There’s a fucking baseball team named after the Texas Rangers! I had no idea that that was what the name referred to. Suitably, they were created to fight Native Americans, and later officially incorporated into law enforcement in 1902. They literally carried out mass executions, the numbers of which will never be known. And still, they’re mindlessly romanticized and celebrated, though it’s hard to expect anything less from such an historically illiterate populace.

Their legacy continues in the modern-day Border Patrol, in that the latter still attracts the worst people. I titled this blog post to remind myself that there are actual humans that choose to do this. Maybe they’re nice people outside of work. They’re fathers, mothers, sisters, brothers, cousins. And they are all complicit to varying degrees in the death of Carlos Gregorio Hernandez Vasquez. From the ProPublica report, Carlos was

captain of the soccer team and excelled in playing instruments the school had bought by selling raffle tickets. “He played percussion and the bombo and the lyre and the trumpet,” said Jose Morales Pereira, who was Carlos’ teacher. “He always said, ‘Professor, let’s teach everyone else.’ He was my leader.”

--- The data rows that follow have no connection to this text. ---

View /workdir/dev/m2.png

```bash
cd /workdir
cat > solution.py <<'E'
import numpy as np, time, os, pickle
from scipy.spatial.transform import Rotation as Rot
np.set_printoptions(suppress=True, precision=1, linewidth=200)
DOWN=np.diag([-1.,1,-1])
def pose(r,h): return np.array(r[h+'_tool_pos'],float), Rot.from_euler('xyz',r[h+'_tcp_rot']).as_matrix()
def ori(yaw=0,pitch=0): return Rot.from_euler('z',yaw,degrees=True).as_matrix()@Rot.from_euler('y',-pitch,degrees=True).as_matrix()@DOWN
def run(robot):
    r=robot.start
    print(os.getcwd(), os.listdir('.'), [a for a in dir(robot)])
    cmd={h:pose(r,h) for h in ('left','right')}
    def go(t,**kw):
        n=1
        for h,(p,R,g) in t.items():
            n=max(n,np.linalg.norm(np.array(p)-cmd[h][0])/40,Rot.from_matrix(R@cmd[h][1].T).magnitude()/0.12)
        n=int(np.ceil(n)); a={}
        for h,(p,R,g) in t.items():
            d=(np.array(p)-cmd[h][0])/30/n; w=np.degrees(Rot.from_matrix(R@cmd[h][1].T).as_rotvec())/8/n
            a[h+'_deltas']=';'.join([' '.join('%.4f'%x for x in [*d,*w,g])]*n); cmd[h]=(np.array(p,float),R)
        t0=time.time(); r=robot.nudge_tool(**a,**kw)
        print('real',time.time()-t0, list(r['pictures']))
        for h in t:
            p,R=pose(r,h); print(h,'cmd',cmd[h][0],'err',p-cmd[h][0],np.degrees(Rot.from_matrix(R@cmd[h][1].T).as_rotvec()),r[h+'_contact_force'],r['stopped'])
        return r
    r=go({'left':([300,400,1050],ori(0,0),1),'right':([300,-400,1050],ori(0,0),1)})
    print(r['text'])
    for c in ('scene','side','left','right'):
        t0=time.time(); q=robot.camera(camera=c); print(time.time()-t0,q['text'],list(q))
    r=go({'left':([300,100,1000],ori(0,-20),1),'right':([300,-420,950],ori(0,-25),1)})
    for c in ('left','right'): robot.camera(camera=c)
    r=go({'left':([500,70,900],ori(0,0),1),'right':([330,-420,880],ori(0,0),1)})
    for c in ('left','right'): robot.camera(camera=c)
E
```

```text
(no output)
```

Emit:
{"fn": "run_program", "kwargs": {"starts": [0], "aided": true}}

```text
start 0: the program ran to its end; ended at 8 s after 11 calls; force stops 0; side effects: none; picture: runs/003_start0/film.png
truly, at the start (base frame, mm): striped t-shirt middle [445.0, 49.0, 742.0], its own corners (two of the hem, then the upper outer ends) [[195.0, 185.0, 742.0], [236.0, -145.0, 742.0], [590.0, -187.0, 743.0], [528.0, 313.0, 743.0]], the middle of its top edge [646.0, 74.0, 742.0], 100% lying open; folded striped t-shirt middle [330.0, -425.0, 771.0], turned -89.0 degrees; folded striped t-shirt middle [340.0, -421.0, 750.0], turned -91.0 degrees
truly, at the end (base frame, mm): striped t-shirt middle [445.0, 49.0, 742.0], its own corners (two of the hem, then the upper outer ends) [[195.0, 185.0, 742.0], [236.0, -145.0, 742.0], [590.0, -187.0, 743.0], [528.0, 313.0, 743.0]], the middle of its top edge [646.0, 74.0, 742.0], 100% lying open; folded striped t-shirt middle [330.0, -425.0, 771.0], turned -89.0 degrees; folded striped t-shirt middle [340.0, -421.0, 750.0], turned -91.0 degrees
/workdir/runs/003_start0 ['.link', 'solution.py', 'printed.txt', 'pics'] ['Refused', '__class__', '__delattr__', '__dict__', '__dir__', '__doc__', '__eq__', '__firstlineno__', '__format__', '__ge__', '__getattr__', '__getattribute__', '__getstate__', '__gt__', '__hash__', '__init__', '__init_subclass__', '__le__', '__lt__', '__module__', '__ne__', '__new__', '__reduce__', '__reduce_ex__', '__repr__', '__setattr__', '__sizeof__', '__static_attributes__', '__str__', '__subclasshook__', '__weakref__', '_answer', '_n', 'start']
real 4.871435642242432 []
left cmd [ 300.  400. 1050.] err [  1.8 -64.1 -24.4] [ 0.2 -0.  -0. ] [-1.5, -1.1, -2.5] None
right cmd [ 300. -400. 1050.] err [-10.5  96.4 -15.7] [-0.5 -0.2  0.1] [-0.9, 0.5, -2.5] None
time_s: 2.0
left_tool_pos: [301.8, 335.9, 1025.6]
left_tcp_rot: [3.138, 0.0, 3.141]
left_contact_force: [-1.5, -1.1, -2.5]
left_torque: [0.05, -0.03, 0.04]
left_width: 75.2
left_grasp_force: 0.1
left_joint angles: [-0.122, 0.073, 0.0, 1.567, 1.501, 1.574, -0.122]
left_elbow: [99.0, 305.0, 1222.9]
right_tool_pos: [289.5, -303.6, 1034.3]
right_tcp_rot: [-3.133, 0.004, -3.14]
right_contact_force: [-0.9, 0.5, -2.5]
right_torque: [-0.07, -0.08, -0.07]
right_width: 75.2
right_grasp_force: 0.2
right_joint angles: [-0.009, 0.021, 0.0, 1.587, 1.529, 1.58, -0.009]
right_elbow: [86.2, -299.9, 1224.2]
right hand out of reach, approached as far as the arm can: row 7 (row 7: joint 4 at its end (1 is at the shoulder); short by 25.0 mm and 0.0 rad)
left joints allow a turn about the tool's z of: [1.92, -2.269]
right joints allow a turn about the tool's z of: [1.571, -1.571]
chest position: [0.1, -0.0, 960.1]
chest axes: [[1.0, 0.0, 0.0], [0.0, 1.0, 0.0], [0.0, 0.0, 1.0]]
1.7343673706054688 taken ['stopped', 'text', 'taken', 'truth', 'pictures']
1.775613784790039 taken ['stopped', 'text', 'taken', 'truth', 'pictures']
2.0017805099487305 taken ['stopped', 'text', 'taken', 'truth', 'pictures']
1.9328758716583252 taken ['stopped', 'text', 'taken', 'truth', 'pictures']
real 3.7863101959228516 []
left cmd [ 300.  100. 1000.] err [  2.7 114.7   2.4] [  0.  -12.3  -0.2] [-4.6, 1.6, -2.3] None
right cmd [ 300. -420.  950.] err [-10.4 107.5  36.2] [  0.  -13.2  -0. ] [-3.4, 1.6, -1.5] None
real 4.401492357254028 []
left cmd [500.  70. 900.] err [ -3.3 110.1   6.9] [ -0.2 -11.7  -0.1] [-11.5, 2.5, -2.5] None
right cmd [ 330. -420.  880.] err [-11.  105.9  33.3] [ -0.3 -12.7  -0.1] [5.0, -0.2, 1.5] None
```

I, too, am guilty. Not because I’m a functioning part of the entities that presided over Carlos’s death, but because I’m a beneficiary of neoliberal capitalism and its military caretakers. I’m one of millions who disproportionately consume the world’s resources. I play a role in human misery and ecological destruction, though this is mostly abstracted, obscured and exported to places like Guatemala. It was from there that Carlos left and ultimately returned. At his funeral,

[t]housands of mourners poured in from around the country to follow behind his casket, which was borne by soccer teammates down a long dirt road to the cemetery.

Pallbearers taped his royal blue No. 9 soccer jersey to the top of his casket as they laid it to rest. “Maybe in all of his life, the 16 years that he was in this life, maybe he didn’t do many things, but he did move us,” said a speaker at his funeral. “He touched hearts.”

I hope his death wasn’t in vain. But I’m too skeptical not to think otherwise.